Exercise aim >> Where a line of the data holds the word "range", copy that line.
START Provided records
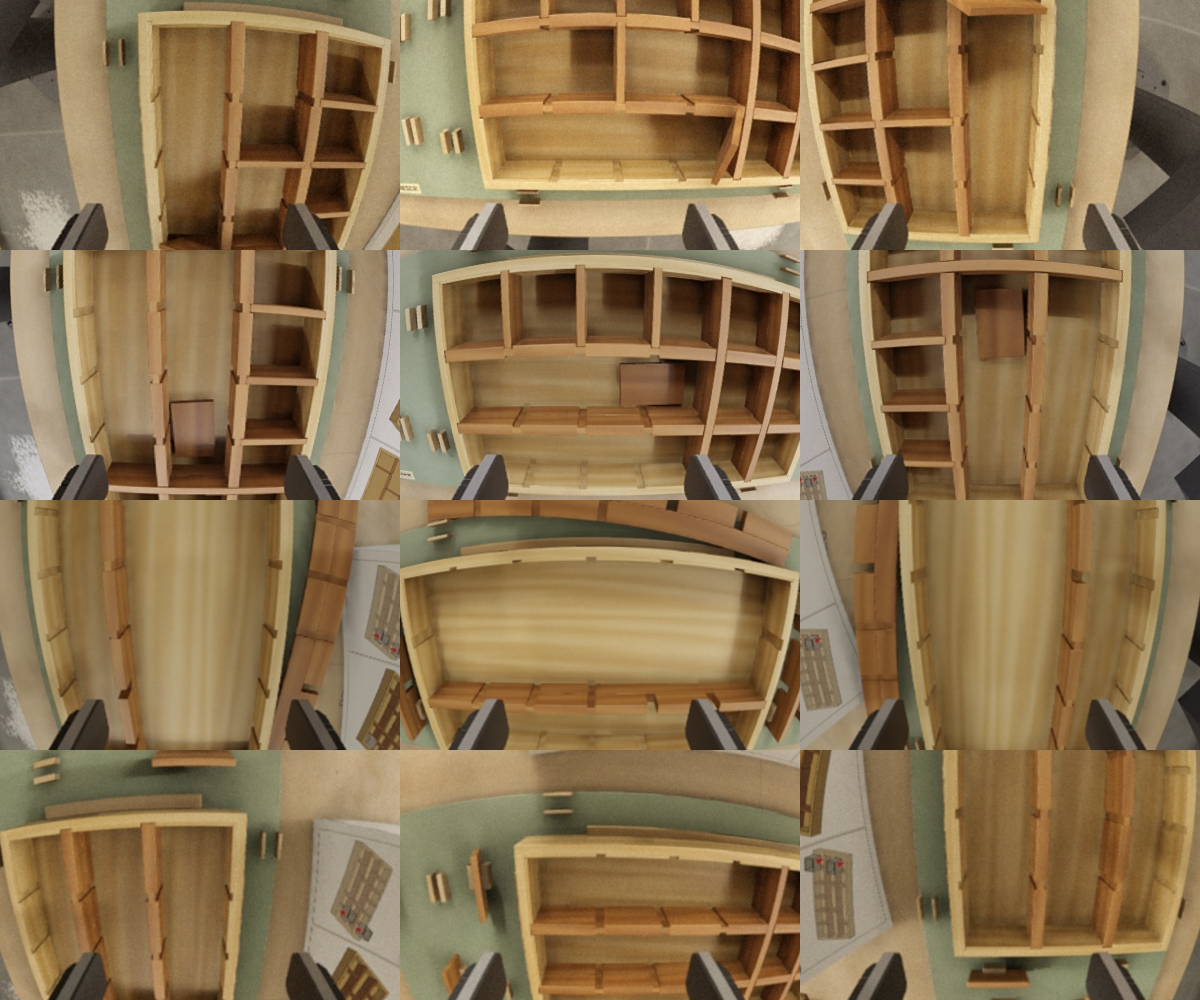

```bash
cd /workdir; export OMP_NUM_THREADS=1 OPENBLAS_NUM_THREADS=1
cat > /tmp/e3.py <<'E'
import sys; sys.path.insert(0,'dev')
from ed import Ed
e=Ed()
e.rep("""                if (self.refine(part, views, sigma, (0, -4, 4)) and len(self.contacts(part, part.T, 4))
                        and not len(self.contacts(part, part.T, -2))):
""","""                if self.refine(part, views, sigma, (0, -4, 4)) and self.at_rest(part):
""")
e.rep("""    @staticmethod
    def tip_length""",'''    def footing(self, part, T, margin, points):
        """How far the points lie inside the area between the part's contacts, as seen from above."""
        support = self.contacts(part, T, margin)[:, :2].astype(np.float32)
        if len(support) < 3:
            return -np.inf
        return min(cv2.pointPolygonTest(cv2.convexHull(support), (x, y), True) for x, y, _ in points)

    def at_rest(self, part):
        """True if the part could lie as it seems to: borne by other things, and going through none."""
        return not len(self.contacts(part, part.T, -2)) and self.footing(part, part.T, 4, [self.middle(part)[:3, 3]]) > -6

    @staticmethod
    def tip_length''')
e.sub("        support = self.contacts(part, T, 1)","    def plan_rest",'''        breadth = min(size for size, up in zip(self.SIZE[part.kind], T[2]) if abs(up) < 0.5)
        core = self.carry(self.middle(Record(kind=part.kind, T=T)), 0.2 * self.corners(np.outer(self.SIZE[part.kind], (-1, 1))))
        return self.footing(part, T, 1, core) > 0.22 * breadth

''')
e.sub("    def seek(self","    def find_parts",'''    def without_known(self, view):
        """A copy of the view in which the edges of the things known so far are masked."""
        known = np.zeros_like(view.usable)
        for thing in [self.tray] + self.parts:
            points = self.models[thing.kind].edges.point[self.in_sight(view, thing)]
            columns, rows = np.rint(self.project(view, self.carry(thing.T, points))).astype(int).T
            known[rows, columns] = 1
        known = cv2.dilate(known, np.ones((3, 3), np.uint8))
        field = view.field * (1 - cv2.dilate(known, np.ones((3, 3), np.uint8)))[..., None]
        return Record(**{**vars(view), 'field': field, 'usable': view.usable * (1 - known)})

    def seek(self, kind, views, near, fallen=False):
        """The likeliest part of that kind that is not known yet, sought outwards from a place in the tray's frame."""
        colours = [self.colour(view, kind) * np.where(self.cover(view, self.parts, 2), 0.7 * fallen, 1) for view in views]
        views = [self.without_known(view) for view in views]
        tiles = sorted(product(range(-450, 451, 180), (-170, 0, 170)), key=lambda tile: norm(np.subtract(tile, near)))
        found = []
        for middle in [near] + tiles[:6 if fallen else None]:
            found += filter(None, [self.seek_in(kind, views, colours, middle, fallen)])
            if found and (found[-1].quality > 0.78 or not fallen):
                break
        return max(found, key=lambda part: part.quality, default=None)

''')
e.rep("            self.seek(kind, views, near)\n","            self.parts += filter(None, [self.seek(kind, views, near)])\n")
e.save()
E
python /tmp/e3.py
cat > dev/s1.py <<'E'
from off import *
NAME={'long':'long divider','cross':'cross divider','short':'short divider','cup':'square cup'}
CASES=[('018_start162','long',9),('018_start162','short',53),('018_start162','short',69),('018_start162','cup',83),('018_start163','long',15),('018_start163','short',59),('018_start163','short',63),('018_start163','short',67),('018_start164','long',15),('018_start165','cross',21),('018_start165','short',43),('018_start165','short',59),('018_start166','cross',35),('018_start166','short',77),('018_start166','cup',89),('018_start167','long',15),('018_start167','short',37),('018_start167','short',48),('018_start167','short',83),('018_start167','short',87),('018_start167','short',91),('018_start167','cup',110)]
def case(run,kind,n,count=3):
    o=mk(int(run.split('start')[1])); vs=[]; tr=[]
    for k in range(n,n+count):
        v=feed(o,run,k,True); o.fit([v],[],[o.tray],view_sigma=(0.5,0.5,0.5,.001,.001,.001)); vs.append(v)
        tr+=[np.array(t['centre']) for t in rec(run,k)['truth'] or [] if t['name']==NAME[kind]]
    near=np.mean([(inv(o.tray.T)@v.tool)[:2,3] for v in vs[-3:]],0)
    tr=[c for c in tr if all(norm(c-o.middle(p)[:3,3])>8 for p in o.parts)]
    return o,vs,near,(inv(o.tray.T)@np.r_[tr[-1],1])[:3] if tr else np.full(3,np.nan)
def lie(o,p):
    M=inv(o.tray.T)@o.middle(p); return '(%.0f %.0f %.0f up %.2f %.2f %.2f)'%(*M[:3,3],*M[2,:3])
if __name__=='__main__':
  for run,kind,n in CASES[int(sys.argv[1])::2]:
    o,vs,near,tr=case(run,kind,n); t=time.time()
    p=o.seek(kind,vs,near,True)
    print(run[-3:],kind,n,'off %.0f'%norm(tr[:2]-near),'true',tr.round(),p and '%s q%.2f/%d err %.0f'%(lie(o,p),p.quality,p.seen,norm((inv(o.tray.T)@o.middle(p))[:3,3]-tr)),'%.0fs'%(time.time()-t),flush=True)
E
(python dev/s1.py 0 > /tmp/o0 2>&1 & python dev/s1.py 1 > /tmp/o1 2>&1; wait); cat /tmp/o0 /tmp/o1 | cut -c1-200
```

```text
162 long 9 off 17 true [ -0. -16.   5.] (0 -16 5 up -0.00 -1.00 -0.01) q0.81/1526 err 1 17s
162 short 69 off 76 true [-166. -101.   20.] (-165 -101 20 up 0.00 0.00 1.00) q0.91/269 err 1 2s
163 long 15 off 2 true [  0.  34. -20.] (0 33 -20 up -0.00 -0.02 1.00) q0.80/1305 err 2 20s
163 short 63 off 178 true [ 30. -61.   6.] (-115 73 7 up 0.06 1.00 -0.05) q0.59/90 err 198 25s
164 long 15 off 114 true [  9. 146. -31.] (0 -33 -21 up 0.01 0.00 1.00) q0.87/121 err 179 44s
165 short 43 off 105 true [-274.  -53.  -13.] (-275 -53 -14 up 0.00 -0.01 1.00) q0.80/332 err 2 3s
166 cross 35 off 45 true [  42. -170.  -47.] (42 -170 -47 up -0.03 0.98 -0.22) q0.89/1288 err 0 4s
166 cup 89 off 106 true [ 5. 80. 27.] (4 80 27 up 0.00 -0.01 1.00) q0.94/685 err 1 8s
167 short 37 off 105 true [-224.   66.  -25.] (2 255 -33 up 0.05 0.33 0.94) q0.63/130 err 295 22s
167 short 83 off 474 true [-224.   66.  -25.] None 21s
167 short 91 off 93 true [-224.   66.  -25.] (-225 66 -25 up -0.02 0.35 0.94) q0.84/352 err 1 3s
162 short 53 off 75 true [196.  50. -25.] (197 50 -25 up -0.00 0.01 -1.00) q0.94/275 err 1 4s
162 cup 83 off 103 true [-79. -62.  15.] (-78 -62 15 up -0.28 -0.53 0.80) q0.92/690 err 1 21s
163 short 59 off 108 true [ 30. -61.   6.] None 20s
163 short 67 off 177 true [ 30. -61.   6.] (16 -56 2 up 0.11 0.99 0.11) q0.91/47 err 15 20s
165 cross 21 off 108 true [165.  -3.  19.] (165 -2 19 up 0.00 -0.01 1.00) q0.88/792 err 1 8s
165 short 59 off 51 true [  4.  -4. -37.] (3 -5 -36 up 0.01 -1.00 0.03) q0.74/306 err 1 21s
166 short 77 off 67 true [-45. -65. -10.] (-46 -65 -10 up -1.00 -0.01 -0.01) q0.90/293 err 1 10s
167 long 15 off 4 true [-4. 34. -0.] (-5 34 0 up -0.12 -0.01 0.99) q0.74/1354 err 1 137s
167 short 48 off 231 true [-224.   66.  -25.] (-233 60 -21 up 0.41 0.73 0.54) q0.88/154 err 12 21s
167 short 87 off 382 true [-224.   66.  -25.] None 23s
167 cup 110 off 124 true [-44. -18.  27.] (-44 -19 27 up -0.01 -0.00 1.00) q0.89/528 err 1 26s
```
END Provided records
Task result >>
        tiles = sorted(product(range(-450, 451, 180), (-170, 0, 170)), key=lambda tile: norm(np.subtract(tile, near)))
    for k in range(n,n+count):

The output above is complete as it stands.